The silicone emulsion composition of claim 12, wherein the at least one preservative is in an amount from 0.01 to 5 percent based on a total weight of the silicone emulsion composition.
The silicone emulsion composition of any of the preceding claims, wherein the silicone oil blend is in an amount from 40 to 70 percent based on a total weight of the silicone emulsion composition.

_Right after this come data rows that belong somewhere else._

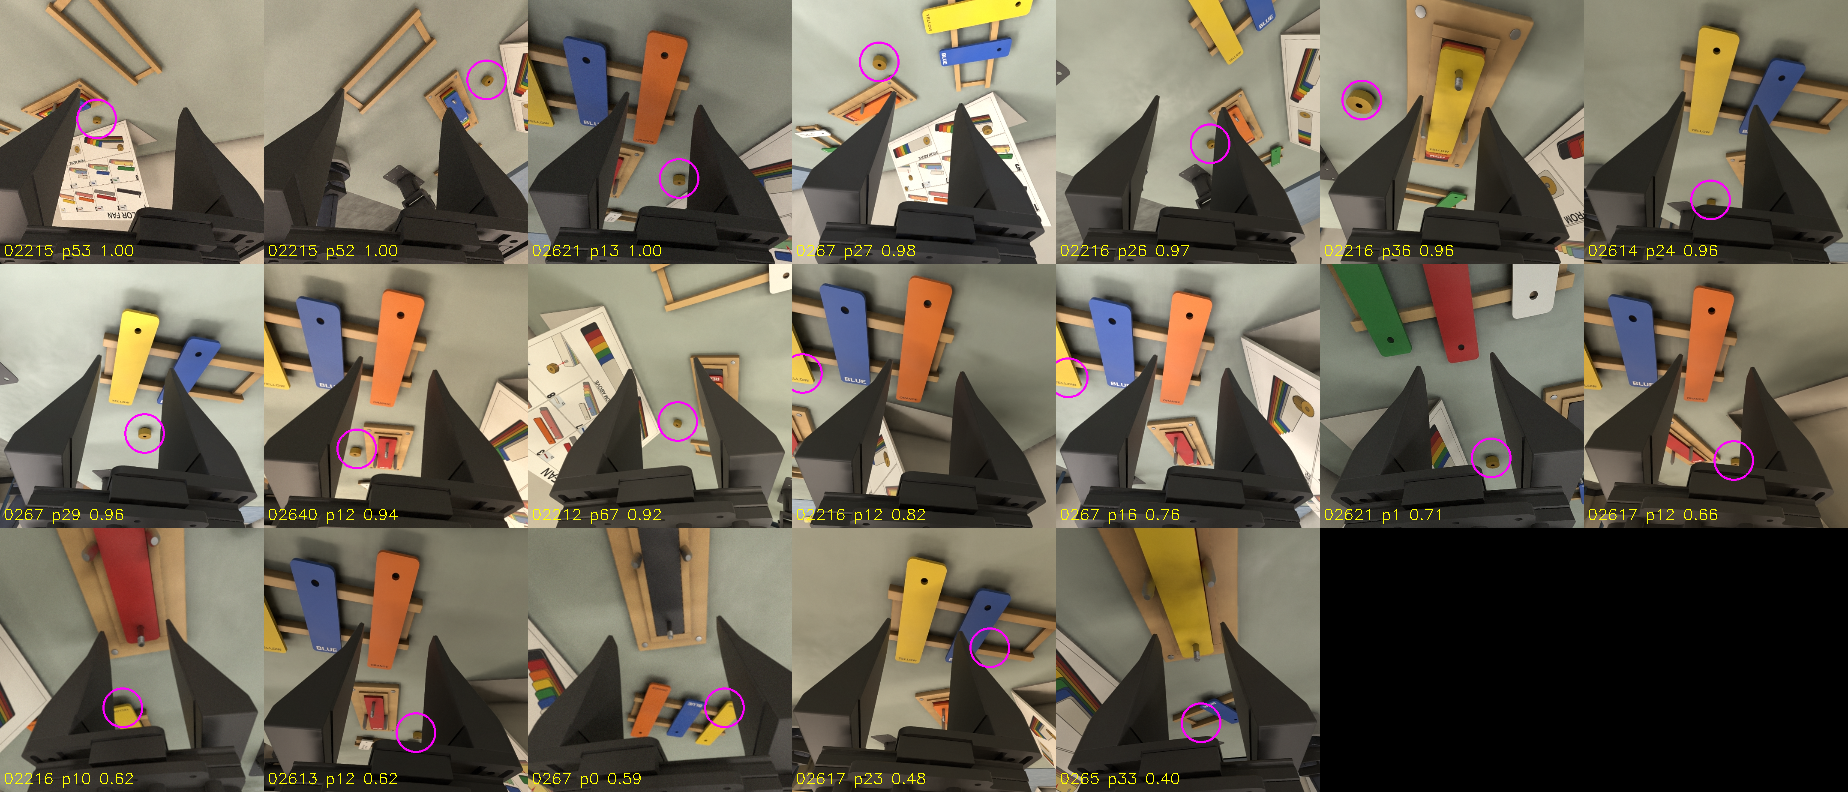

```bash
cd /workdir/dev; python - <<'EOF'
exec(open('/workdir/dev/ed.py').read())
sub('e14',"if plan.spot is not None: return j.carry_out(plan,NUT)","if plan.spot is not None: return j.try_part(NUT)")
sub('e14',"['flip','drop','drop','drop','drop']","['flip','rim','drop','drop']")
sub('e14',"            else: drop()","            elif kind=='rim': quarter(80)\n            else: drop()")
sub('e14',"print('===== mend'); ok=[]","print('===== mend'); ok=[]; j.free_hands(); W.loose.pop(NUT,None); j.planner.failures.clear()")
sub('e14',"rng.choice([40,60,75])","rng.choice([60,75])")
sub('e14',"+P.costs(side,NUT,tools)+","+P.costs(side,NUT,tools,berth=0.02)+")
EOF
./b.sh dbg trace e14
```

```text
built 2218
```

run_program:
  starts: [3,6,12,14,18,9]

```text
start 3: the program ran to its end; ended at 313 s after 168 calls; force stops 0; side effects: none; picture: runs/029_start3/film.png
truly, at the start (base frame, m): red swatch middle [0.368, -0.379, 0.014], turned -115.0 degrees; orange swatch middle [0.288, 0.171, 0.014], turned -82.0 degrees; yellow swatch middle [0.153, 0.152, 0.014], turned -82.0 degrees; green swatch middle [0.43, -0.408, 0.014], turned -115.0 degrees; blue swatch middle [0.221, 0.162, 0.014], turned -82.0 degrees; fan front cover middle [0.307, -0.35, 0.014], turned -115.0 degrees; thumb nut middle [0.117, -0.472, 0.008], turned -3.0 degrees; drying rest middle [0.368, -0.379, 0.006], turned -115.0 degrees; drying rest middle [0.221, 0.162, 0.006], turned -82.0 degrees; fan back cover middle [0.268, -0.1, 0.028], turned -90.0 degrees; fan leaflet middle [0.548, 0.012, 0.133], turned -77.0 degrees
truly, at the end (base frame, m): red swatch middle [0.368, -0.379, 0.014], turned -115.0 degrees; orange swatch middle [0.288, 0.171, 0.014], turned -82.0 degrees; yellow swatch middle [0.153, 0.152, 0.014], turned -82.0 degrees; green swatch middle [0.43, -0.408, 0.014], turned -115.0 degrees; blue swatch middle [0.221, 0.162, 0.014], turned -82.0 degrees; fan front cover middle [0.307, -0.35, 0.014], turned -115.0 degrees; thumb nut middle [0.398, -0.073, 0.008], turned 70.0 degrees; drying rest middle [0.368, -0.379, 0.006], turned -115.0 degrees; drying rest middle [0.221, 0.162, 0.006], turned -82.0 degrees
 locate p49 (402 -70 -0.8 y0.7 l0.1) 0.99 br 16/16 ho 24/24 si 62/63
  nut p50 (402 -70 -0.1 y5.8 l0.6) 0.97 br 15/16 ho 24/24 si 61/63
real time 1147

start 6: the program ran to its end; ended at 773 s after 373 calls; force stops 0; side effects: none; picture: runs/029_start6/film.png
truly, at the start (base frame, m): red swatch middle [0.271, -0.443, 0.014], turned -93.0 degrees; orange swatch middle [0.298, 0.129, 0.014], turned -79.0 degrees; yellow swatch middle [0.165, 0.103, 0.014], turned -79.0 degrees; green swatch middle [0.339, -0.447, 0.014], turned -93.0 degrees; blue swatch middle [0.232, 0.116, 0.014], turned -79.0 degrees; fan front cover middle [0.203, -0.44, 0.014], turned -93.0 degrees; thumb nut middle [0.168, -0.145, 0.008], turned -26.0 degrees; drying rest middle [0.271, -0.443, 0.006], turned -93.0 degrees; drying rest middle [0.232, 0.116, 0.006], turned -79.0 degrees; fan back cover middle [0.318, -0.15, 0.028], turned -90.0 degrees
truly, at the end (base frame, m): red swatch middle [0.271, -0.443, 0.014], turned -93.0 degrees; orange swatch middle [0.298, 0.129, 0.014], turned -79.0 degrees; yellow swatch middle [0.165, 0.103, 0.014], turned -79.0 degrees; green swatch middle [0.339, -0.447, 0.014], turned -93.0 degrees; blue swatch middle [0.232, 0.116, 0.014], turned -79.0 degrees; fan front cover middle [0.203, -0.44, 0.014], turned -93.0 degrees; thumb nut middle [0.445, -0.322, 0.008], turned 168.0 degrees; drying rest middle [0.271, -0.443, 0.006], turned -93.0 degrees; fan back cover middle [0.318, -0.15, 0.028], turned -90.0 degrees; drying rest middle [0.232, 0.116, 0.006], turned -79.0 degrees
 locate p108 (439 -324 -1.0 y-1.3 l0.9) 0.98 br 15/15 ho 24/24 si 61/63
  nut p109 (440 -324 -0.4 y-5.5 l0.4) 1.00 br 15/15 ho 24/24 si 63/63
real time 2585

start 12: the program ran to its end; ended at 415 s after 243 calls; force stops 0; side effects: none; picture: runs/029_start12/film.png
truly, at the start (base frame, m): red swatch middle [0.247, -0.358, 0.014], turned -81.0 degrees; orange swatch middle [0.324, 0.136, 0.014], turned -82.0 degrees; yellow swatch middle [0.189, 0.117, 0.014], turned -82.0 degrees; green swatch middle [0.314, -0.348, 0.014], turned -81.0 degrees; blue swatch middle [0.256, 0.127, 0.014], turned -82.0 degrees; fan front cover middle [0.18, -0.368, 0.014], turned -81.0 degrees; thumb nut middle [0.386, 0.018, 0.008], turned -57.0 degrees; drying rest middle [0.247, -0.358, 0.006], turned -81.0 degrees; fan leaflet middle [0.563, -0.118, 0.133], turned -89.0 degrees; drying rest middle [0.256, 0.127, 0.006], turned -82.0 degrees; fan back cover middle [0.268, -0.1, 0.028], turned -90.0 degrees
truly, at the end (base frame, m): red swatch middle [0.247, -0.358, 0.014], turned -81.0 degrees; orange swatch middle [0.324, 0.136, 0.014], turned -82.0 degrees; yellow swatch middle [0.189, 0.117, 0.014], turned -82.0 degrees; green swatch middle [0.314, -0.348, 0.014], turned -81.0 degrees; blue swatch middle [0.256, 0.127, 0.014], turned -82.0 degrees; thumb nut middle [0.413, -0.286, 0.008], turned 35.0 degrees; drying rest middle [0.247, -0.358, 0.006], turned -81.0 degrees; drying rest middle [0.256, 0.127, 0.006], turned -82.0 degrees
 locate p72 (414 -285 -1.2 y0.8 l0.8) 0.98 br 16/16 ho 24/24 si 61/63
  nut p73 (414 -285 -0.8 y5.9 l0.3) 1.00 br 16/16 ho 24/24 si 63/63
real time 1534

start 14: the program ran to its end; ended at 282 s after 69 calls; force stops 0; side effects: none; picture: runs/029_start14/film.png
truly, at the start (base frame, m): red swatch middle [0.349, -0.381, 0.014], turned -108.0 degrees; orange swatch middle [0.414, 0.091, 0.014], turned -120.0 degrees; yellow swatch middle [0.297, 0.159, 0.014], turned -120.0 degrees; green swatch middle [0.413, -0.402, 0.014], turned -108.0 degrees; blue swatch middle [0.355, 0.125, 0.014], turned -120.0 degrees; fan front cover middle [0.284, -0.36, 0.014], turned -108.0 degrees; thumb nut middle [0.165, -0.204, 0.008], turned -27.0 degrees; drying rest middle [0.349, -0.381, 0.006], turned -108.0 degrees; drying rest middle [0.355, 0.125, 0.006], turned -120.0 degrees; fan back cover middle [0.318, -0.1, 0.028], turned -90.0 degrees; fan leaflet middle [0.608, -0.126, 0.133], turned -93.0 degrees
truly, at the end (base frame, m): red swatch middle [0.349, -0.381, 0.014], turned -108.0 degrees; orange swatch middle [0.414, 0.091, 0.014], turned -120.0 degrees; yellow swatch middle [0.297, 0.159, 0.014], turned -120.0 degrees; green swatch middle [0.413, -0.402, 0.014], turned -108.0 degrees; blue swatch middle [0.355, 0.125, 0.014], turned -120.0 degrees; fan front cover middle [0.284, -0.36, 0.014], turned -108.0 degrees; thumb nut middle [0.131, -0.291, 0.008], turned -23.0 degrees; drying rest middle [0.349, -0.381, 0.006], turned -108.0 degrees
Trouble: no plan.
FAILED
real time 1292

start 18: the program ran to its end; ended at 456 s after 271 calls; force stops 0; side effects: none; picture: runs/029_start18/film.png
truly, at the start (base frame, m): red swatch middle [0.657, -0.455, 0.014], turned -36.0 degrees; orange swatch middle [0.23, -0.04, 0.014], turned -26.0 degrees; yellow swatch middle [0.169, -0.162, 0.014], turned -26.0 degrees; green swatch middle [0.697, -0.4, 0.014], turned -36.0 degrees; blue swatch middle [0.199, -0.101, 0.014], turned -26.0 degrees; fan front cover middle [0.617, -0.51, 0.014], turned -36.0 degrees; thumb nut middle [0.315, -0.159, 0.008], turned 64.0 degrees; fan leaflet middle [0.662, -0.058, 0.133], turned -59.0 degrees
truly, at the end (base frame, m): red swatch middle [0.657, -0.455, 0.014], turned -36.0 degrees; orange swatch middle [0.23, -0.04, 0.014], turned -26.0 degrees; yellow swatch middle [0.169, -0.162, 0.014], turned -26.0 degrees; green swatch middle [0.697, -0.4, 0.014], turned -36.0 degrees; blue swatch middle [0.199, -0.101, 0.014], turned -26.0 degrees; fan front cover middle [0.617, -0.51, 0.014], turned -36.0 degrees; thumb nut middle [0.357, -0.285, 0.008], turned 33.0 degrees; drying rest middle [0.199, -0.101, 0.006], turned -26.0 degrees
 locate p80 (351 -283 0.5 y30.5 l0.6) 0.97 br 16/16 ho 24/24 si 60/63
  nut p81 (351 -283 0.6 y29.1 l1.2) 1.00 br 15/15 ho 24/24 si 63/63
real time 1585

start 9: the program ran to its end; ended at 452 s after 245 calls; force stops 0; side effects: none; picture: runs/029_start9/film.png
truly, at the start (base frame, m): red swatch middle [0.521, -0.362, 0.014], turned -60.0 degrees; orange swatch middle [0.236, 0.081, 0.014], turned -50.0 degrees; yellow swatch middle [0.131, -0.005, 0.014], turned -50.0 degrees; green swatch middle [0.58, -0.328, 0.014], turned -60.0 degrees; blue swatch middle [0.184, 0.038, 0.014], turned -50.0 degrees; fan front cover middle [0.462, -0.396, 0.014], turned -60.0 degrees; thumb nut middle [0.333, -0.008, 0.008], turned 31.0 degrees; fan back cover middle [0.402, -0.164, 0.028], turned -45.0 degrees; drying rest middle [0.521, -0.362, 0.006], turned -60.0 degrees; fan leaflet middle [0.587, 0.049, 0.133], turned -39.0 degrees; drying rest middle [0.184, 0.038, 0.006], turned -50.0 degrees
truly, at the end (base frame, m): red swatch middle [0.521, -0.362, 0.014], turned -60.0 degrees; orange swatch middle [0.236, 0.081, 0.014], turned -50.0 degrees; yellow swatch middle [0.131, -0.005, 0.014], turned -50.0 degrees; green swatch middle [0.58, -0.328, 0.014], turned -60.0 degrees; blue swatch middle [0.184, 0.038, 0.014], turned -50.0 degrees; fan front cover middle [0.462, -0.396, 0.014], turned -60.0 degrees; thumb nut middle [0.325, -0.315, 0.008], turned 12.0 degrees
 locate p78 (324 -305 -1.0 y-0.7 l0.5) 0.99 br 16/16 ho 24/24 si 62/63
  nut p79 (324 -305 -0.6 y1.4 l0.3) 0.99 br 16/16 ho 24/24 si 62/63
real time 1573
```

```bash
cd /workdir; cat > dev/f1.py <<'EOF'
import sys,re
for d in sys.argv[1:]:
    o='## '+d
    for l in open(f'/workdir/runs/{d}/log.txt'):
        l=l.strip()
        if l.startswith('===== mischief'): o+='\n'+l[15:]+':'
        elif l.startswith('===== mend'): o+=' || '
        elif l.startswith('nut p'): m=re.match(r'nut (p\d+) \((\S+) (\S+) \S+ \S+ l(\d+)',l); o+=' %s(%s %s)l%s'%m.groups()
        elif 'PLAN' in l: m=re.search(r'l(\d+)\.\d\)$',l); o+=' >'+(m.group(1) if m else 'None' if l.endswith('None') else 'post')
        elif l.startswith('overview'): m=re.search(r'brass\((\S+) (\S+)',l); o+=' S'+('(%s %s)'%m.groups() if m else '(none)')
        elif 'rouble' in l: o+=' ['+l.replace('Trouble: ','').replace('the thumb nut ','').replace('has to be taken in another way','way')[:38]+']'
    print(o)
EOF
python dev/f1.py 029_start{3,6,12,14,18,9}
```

The silicone emulsion composition of any of the preceding claims, wherein the silicone emulsion has an average particle size less than 30 micrometers (μm) .
A method of forming a shampoo, the method comprising adding the silicone emulsion composition of any one of claims 1 to 15 to a composition comprising a suspending agent, a cationic polymer and a surfactant.
A method of forming a conditioner, the method comprising adding the silicone emulsion composition of any one of claims 1 to 15 to a composition comprising a surfactant, a silicone oil, a cationic polymer, a fatty alcohol and water.
A shampoo comprising the silicone emulsion composition of any one of claims 1 to 15 in an amount of 0.1 to 10 percent based on a total weight of the shampoo, a suspending agent in an amount of 0.1 to 5 percent based on the total weight of the shampoo, a cationic polymer in an amount of 0.1 to 5 percent based on the total weight of the shampoo, and a surfactant in an amount of 5 to 30 percent based on the total weight of the shampoo.
A conditioner comprising the silicone emulsion composition of any one of claims 1 to 15 in an amount of 0.1 to 10 percent based on a total weight of the conditioner, a surfactant in an amount of 1 to 10 percent based on the total weight of the conditioner, a silicone oil in an amount of 1 to 10 percent based on the total weight of the conditioner, a cationic polymer in an amount of 0.1 to 5 percent based on the total weight of the conditioner, and a fatty alcohol in an amount of 0.5 to 10 percent based on the total weight of the conditioner.
A hair care composition comprising the silicone emulsion composition of any one of claims 1 to 15.
The hair care composition of claim 20, wherein the hair care composition is a shampoo or conditioner.
The silicone emulsion composition of claim 1 or 2, wherein the amino-functionalized silicone is an amino-functionalized silicone with terminal amino groups and terminal alkoxy groups.